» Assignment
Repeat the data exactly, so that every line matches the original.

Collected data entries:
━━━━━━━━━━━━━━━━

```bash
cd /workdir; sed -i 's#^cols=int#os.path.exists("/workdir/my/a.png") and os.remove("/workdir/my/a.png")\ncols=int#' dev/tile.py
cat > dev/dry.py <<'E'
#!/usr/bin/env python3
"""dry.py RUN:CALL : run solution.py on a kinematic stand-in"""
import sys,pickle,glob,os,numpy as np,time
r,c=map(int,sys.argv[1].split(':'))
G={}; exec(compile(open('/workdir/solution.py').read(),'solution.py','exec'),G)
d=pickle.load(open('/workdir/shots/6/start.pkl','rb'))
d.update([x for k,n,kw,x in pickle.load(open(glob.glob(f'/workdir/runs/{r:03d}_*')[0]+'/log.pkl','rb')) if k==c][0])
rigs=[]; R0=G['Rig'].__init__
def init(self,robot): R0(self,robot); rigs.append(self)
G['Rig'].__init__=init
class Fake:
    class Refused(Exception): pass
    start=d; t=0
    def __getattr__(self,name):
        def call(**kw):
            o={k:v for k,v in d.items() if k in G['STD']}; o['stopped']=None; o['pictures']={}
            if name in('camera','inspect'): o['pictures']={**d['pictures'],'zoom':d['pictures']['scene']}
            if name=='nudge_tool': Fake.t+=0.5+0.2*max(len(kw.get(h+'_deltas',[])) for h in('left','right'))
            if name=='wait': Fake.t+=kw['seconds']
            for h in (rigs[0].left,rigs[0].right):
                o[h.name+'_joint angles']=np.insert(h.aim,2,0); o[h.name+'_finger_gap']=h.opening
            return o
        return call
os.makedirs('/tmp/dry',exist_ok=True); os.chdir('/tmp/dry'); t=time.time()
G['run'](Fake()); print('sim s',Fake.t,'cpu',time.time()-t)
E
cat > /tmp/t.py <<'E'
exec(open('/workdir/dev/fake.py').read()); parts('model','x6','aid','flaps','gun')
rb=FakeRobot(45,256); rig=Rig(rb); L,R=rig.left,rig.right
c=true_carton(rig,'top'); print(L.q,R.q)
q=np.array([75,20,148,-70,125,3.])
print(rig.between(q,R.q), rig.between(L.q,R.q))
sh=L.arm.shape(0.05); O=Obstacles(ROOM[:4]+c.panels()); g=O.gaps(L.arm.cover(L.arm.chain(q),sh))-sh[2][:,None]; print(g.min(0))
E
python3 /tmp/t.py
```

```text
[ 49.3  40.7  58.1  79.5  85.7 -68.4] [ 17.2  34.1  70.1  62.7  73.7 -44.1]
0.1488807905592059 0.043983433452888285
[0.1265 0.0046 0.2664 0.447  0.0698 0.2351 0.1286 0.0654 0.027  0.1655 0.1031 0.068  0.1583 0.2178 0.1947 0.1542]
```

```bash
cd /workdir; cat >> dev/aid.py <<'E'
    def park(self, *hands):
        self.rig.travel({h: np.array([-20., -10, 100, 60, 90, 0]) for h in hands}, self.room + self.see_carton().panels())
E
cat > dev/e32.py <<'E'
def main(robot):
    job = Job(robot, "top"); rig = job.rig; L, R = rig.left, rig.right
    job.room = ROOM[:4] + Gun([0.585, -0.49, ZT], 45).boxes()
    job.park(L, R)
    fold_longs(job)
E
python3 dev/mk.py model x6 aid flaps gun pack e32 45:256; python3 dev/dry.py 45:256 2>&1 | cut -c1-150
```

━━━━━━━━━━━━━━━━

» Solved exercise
```bash
cd /workdir; sed -i 's#^cols=int#os.path.exists("/workdir/my/a.png") and os.remove("/workdir/my/a.png")\ncols=int#' dev/tile.py
cat > dev/dry.py <<'E'
#!/usr/bin/env python3
"""dry.py RUN:CALL : run solution.py on a kinematic stand-in"""
import sys,pickle,glob,os,numpy as np,time
r,c=map(int,sys.argv[1].split(':'))
G={}; exec(compile(open('/workdir/solution.py').read(),'solution.py','exec'),G)
d=pickle.load(open('/workdir/shots/6/start.pkl','rb'))
d.update([x for k,n,kw,x in pickle.load(open(glob.glob(f'/workdir/runs/{r:03d}_*')[0]+'/log.pkl','rb')) if k==c][0])
rigs=[]; R0=G['Rig'].__init__
def init(self,robot): R0(self,robot); rigs.append(self)
G['Rig'].__init__=init
class Fake:
    class Refused(Exception): pass
    start=d; t=0
    def __getattr__(self,name):
        def call(**kw):
            o={k:v for k,v in d.items() if k in G['STD']}; o['stopped']=None; o['pictures']={}
            if name in('camera','inspect'): o['pictures']={**d['pictures'],'zoom':d['pictures']['scene']}
            if name=='nudge_tool': Fake.t+=0.5+0.2*max(len(kw.get(h+'_deltas',[])) for h in('left','right'))
            if name=='wait': Fake.t+=kw['seconds']
            for h in (rigs[0].left,rigs[0].right):
                o[h.name+'_joint angles']=np.insert(h.aim,2,0); o[h.name+'_finger_gap']=h.opening
            return o
        return call
os.makedirs('/tmp/dry',exist_ok=True); os.chdir('/tmp/dry'); t=time.time()
G['run'](Fake()); print('sim s',Fake.t,'cpu',time.time()-t)
E
cat > /tmp/t.py <<'E'
exec(open('/workdir/dev/fake.py').read()); parts('model','x6','aid','flaps','gun')
rb=FakeRobot(45,256); rig=Rig(rb); L,R=rig.left,rig.right
c=true_carton(rig,'top'); print(L.q,R.q)
q=np.array([75,20,148,-70,125,3.])
print(rig.between(q,R.q), rig.between(L.q,R.q))
sh=L.arm.shape(0.05); O=Obstacles(ROOM[:4]+c.panels()); g=O.gaps(L.arm.cover(L.arm.chain(q),sh))-sh[2][:,None]; print(g.min(0))
E
python3 /tmp/t.py
```

```text
[ 49.3  40.7  58.1  79.5  85.7 -68.4] [ 17.2  34.1  70.1  62.7  73.7 -44.1]
0.1488807905592059 0.043983433452888285
[0.1265 0.0046 0.2664 0.447  0.0698 0.2351 0.1286 0.0654 0.027  0.1655 0.1031 0.068  0.1583 0.2178 0.1947 0.1542]
```

```bash
cd /workdir; cat >> dev/aid.py <<'E'
    def park(self, *hands):
        self.rig.travel({h: np.array([-20., -10, 100, 60, 90, 0]) for h in hands}, self.room + self.see_carton().panels())
E
cat > dev/e32.py <<'E'
def main(robot):
    job = Job(robot, "top"); rig = job.rig; L, R = rig.left, rig.right
    job.room = ROOM[:4] + Gun([0.585, -0.49, ZT], 45).boxes()
    job.park(L, R)
    fold_longs(job)
E
python3 dev/mk.py model x6 aid flaps gun pack e32 45:256; python3 dev/dry.py 45:256 2>&1 | cut -c1-150
```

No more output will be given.